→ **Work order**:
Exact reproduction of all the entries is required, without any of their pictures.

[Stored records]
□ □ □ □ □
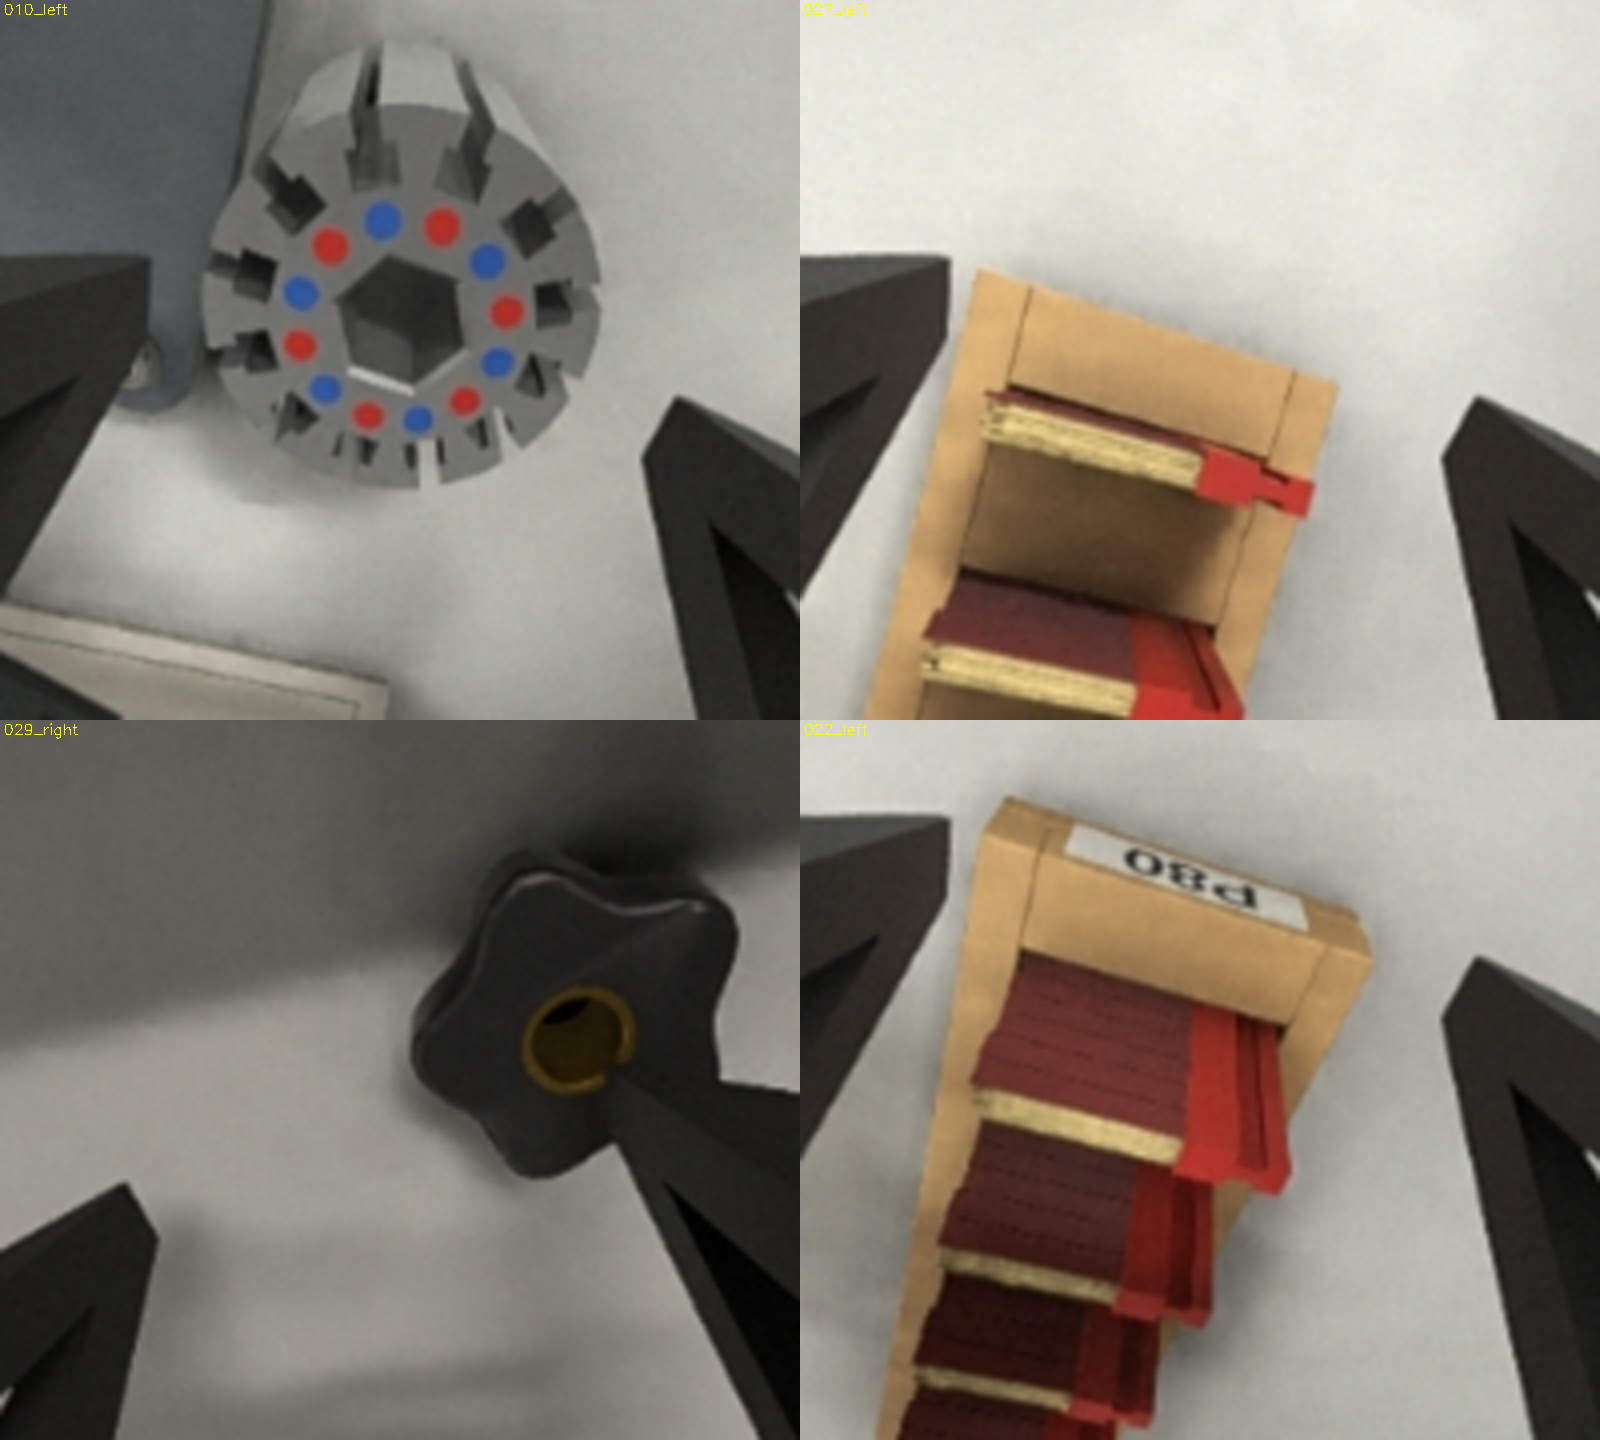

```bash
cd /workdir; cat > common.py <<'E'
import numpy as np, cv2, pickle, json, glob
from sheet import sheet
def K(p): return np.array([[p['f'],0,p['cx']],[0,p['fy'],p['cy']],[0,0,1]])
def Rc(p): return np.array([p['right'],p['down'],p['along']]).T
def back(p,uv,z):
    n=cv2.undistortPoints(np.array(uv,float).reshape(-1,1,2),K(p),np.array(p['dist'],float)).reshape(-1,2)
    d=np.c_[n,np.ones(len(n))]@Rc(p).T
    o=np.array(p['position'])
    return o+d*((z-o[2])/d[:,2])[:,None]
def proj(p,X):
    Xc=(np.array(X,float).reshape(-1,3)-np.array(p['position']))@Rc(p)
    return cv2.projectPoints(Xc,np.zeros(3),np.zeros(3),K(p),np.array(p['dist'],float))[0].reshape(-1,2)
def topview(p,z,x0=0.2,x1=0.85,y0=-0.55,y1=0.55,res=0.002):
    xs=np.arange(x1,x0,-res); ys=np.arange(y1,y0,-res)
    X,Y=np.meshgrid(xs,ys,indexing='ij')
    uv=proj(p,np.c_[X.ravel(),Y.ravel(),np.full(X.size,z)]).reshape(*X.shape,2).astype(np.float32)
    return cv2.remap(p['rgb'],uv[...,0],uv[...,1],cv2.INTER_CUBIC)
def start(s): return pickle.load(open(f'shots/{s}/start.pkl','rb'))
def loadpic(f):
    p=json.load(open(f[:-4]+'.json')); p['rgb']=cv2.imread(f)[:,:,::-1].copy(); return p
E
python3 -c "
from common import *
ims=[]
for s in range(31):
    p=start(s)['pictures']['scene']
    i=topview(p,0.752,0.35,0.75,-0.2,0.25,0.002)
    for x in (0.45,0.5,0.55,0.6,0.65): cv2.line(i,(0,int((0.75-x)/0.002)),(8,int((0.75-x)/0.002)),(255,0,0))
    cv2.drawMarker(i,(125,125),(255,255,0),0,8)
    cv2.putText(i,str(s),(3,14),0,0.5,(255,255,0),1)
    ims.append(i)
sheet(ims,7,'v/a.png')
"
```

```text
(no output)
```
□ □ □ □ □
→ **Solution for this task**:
```bash
cd /workdir; cat > common.py <<'E'
import numpy as np, cv2, pickle, json, glob
from sheet import sheet
def K(p): return np.array([[p['f'],0,p['cx']],[0,p['fy'],p['cy']],[0,0,1]])
def Rc(p): return np.array([p['right'],p['down'],p['along']]).T
def back(p,uv,z):
    n=cv2.undistortPoints(np.array(uv,float).reshape(-1,1,2),K(p),np.array(p['dist'],float)).reshape(-1,2)
    d=np.c_[n,np.ones(len(n))]@Rc(p).T
    o=np.array(p['position'])
    return o+d*((z-o[2])/d[:,2])[:,None]
def proj(p,X):
    Xc=(np.array(X,float).reshape(-1,3)-np.array(p['position']))@Rc(p)
    return cv2.projectPoints(Xc,np.zeros(3),np.zeros(3),K(p),np.array(p['dist'],float))[0].reshape(-1,2)
def topview(p,z,x0=0.2,x1=0.85,y0=-0.55,y1=0.55,res=0.002):
    xs=np.arange(x1,x0,-res); ys=np.arange(y1,y0,-res)
    X,Y=np.meshgrid(xs,ys,indexing='ij')
    uv=proj(p,np.c_[X.ravel(),Y.ravel(),np.full(X.size,z)]).reshape(*X.shape,2).astype(np.float32)
    return cv2.remap(p['rgb'],uv[...,0],uv[...,1],cv2.INTER_CUBIC)
def start(s): return pickle.load(open(f'shots/{s}/start.pkl','rb'))
def loadpic(f):
    p=json.load(open(f[:-4]+'.json')); p['rgb']=cv2.imread(f)[:,:,::-1].copy(); return p
E
python3 -c "
from common import *
ims=[]
for s in range(31):
    p=start(s)['pictures']['scene']
    i=topview(p,0.752,0.35,0.75,-0.2,0.25,0.002)
    for x in (0.45,0.5,0.55,0.6,0.65): cv2.line(i,(0,int((0.75-x)/0.002)),(8,int((0.75-x)/0.002)),(255,0,0))
    cv2.drawMarker(i,(125,125),(255,255,0),0,8)
    cv2.putText(i,str(s),(3,14),0,0.5,(255,255,0),1)
    ims.append(i)
sheet(ims,7,'v/a.png')
"
```

```text
(no output)
```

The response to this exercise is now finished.